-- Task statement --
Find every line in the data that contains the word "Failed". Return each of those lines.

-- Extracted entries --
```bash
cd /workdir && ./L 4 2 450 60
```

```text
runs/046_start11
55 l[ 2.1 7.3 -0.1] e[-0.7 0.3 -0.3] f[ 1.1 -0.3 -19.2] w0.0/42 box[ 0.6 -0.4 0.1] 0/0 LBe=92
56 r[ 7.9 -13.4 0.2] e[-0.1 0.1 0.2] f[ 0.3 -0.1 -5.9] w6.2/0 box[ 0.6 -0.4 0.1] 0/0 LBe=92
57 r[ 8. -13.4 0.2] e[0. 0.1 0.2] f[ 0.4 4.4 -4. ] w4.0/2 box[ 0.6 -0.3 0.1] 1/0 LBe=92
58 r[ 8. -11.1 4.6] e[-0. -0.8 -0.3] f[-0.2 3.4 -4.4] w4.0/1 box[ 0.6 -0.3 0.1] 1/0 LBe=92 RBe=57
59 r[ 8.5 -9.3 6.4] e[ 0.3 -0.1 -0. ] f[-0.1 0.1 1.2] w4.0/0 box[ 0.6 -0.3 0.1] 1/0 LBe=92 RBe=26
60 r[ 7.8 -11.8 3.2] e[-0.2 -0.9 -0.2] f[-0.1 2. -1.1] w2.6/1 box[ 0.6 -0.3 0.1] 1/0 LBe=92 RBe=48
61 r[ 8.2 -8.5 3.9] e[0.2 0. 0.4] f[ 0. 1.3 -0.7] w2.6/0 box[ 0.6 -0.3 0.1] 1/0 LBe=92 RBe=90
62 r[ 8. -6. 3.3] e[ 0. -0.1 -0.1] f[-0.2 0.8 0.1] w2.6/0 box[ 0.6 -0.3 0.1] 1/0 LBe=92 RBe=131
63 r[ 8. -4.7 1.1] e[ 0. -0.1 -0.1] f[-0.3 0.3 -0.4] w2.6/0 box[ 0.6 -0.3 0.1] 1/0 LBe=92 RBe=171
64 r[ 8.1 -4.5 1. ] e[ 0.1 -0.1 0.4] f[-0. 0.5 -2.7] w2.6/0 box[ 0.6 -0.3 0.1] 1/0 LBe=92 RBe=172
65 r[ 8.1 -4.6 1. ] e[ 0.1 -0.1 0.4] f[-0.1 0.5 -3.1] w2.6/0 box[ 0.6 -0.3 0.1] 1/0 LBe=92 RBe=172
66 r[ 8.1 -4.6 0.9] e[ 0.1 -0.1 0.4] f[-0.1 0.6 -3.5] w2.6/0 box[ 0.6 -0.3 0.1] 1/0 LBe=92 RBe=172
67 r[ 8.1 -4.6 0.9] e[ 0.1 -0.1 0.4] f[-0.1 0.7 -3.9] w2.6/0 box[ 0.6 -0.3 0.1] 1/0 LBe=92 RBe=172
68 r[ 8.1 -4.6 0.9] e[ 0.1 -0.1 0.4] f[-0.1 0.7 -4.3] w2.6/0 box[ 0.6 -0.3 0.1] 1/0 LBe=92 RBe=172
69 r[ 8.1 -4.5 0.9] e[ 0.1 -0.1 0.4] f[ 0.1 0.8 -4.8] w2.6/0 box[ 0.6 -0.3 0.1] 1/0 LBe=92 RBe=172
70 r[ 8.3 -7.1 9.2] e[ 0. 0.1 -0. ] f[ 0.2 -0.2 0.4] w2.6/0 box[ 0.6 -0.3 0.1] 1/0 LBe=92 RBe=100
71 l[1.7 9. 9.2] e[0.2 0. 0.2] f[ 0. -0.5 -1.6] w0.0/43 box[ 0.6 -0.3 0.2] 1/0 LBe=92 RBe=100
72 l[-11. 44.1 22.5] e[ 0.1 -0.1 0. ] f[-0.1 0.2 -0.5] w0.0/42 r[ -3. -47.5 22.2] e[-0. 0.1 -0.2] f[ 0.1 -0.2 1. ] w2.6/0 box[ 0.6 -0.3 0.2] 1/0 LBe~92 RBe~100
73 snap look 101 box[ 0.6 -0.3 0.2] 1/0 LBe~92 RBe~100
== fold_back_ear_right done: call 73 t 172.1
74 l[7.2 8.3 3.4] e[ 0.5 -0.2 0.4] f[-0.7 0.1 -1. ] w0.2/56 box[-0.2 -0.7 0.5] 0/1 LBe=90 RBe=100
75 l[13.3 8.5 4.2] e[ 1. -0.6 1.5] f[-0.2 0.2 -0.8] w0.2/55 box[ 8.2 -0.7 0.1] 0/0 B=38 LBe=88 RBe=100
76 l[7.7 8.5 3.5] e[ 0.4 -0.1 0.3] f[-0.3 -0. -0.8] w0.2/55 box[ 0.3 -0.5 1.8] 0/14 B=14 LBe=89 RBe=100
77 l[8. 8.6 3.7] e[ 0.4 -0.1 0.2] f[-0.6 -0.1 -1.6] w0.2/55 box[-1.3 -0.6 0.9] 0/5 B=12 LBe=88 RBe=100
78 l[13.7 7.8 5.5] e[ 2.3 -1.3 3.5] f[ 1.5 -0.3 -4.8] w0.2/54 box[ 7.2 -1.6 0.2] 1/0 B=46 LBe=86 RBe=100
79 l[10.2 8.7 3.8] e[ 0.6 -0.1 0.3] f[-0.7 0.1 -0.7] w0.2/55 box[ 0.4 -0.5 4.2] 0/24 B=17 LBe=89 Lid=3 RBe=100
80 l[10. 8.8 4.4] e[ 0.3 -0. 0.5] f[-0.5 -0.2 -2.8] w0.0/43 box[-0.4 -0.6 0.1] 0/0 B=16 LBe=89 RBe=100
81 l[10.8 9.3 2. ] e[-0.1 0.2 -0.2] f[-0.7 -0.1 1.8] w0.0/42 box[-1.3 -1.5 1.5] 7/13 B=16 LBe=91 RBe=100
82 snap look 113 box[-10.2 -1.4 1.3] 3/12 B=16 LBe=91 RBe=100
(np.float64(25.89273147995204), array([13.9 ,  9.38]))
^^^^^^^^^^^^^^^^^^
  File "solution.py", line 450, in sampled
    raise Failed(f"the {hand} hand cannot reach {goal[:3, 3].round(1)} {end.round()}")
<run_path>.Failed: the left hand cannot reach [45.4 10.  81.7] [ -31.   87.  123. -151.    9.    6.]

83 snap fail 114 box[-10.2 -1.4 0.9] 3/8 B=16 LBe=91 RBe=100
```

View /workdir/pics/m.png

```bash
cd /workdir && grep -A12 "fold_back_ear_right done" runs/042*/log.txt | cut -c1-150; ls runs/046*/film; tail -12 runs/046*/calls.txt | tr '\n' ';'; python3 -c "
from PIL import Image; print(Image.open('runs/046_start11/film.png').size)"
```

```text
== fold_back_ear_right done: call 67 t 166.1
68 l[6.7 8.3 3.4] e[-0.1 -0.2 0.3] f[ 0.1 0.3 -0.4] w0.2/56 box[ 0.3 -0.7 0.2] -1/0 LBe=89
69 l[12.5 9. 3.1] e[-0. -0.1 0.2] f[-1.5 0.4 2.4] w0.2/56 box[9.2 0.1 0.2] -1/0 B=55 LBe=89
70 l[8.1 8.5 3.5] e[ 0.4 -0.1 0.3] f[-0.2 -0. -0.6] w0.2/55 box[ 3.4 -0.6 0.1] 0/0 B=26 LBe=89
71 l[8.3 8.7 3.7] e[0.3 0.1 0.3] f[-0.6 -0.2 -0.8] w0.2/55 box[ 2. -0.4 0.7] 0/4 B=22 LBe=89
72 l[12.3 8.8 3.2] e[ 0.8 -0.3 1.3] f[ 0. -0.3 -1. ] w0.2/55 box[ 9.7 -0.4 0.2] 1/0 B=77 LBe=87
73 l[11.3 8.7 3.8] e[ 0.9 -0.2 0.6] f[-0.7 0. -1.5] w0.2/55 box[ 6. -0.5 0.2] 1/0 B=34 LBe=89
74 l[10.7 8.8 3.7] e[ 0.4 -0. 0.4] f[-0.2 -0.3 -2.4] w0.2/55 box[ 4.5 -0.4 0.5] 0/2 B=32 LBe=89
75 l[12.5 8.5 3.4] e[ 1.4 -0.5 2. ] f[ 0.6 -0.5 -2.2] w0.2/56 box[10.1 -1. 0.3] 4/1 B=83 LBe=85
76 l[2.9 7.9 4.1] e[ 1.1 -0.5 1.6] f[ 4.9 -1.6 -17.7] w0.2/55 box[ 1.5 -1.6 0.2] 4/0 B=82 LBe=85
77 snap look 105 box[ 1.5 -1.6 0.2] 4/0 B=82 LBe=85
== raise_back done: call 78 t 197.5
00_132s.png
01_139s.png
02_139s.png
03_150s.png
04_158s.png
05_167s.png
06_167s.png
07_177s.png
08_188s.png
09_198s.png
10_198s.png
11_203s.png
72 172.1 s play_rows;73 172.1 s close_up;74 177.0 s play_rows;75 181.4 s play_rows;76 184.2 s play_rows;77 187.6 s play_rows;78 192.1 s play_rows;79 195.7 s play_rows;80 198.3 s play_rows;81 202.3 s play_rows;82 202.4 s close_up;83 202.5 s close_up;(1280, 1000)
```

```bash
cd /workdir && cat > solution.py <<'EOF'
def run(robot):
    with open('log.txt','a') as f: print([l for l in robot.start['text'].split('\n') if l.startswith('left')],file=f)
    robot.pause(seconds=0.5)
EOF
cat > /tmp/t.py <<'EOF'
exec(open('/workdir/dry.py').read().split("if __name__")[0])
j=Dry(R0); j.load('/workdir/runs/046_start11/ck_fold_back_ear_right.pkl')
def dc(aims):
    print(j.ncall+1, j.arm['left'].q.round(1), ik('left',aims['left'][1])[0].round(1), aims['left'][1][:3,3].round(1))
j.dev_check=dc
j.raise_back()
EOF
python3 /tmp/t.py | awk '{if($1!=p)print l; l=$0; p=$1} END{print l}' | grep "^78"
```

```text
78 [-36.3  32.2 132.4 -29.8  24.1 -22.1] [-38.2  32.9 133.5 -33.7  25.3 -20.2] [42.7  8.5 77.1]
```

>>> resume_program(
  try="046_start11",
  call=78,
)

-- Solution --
    raise Failed(f"the {hand} hand cannot reach {goal[:3, 3].round(1)} {end.round()}")
<run_path>.Failed: the left hand cannot reach [45.4 10.  81.7] [ -31.   87.  123. -151.    9.    6.]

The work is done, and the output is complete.